Blessed be God! – It is the perpetual strain of the Old Testament, from Melchizedek down to Daniel, – of David in his triumph, and Job in his misery. But not hitherto could men say, Blessed be the God and Father of our Lord Jesus Christ ! He was “the Most High God, the God of heaven,” – “Jehovah, God of Israel, who only doeth wondrous things,” – “the Shepherd” and “the Rock” of His people, – “the true God, the living God, and an everlasting King”; and these are glorious titles, which have raised men’s thoughts to moods of highest reverence and trust.

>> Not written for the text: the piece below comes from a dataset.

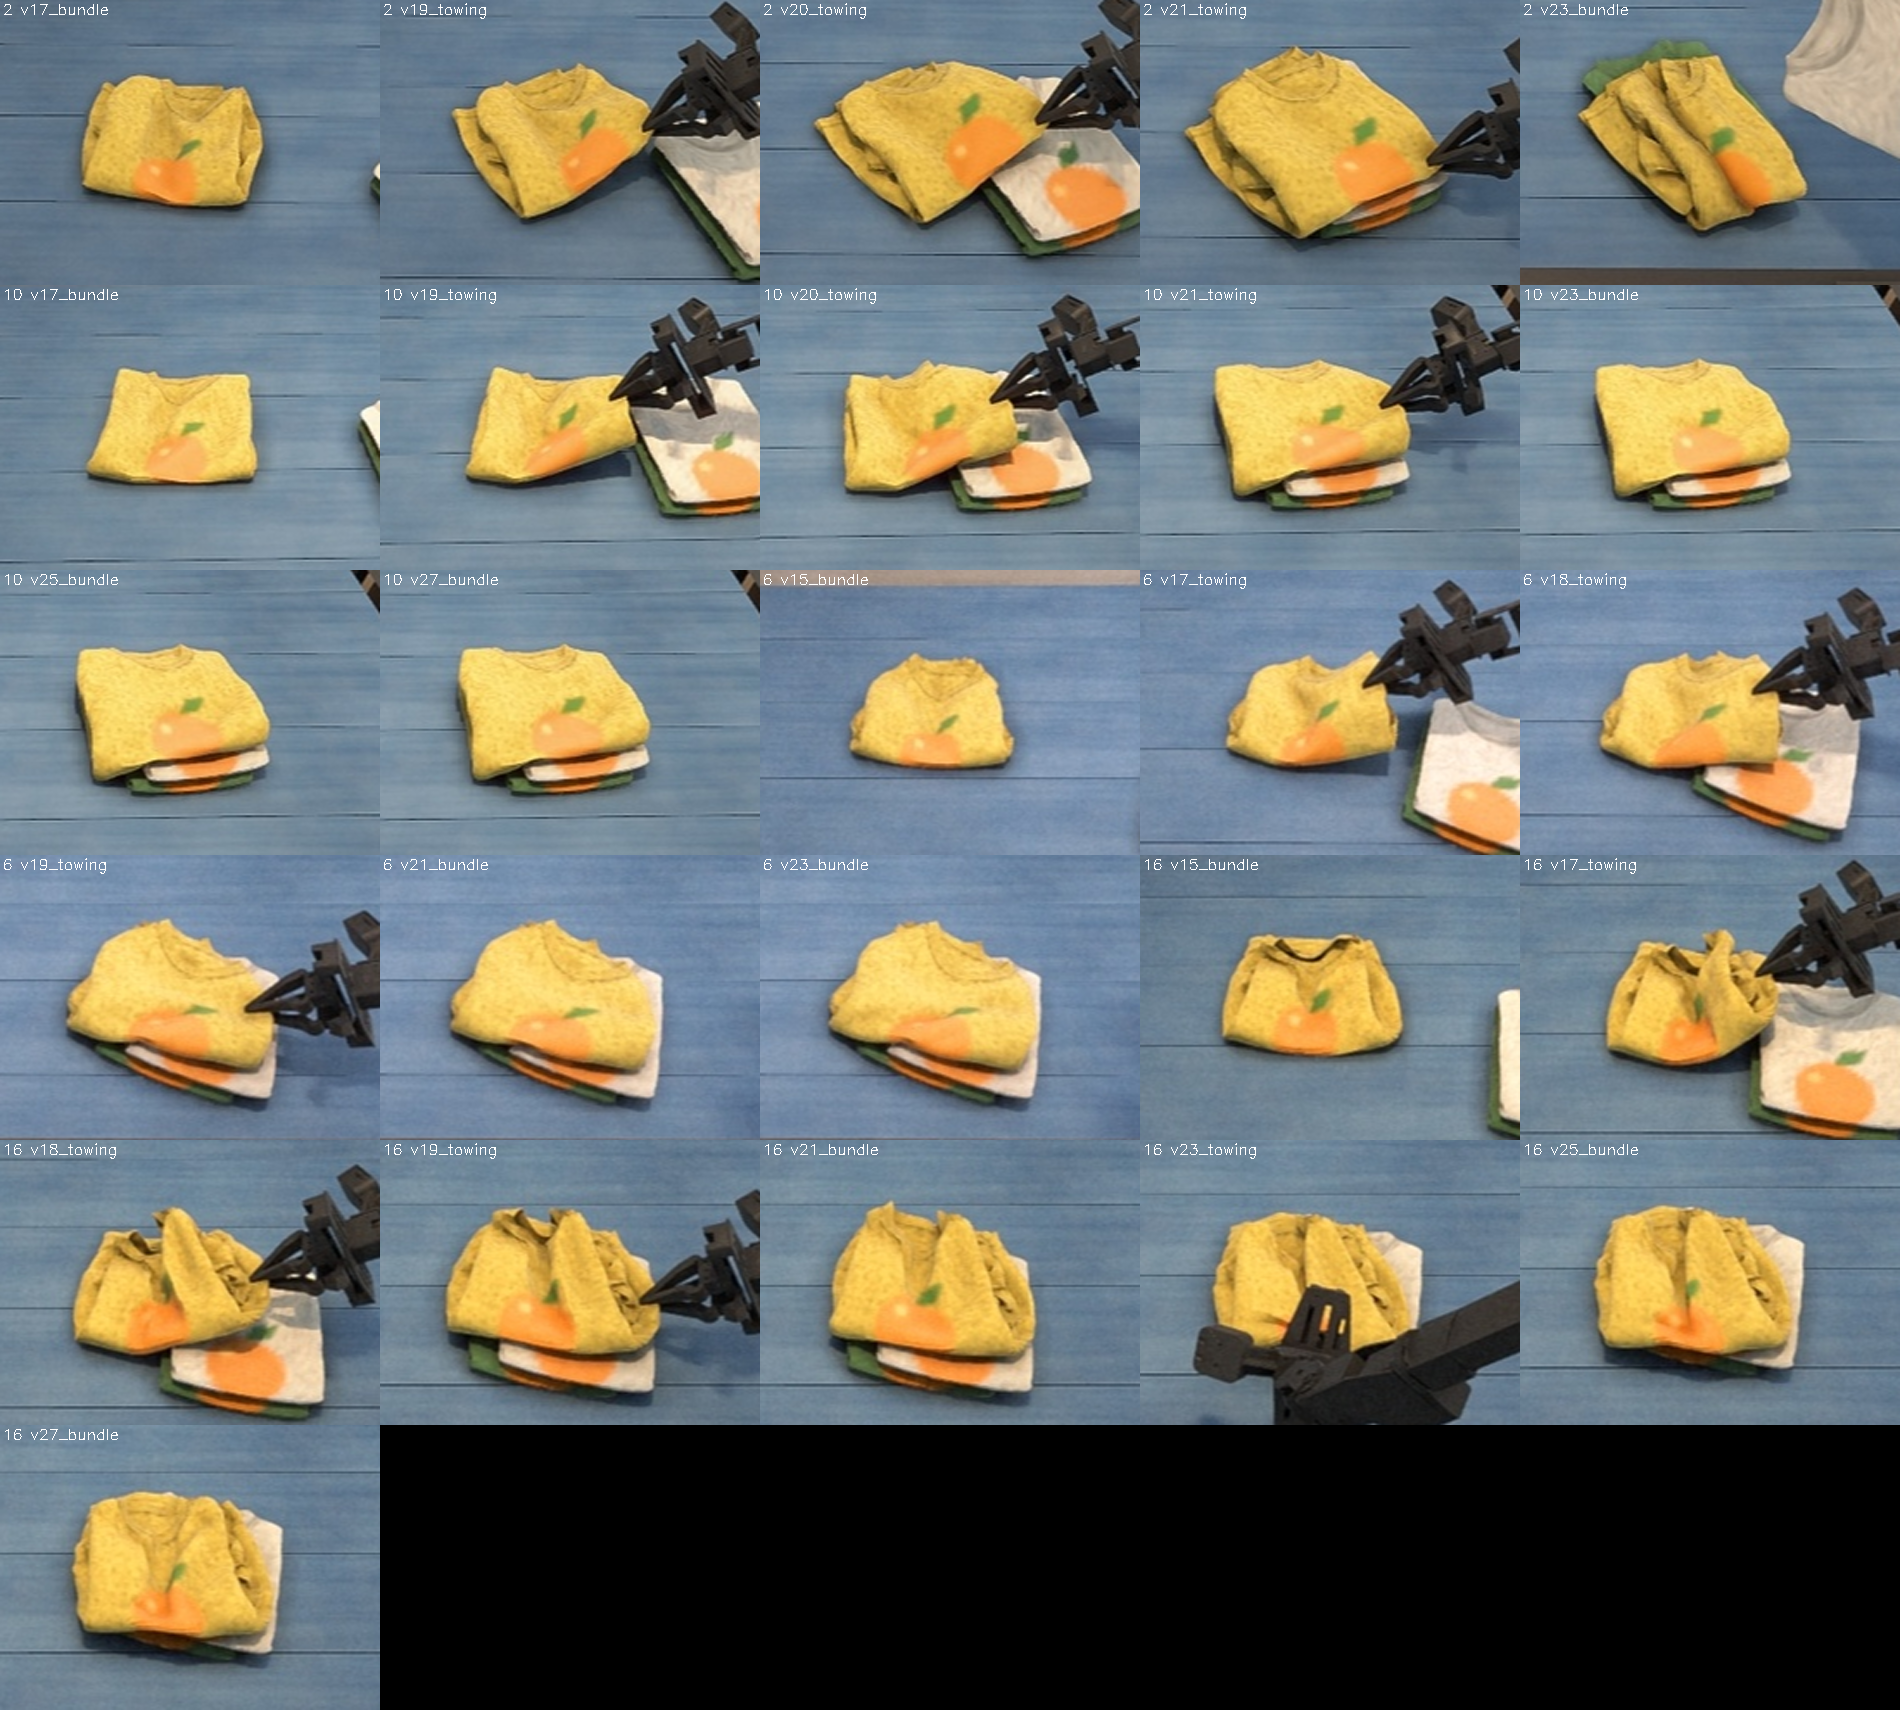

But the name of Father , and Father of our Lord Jesus Christ , surpasses and outshines them all. With wondering love and joy unspeakable St Paul pronounced this Benedictus . God was not less to him the Almighty, the High and Holy One dwelling in eternity, than in the days of his youthful Jewish faith; but the Eternal and All-holy One was now his Father in Jesus Christ. Blessed be His name: and let the whole earth be filled with His glory!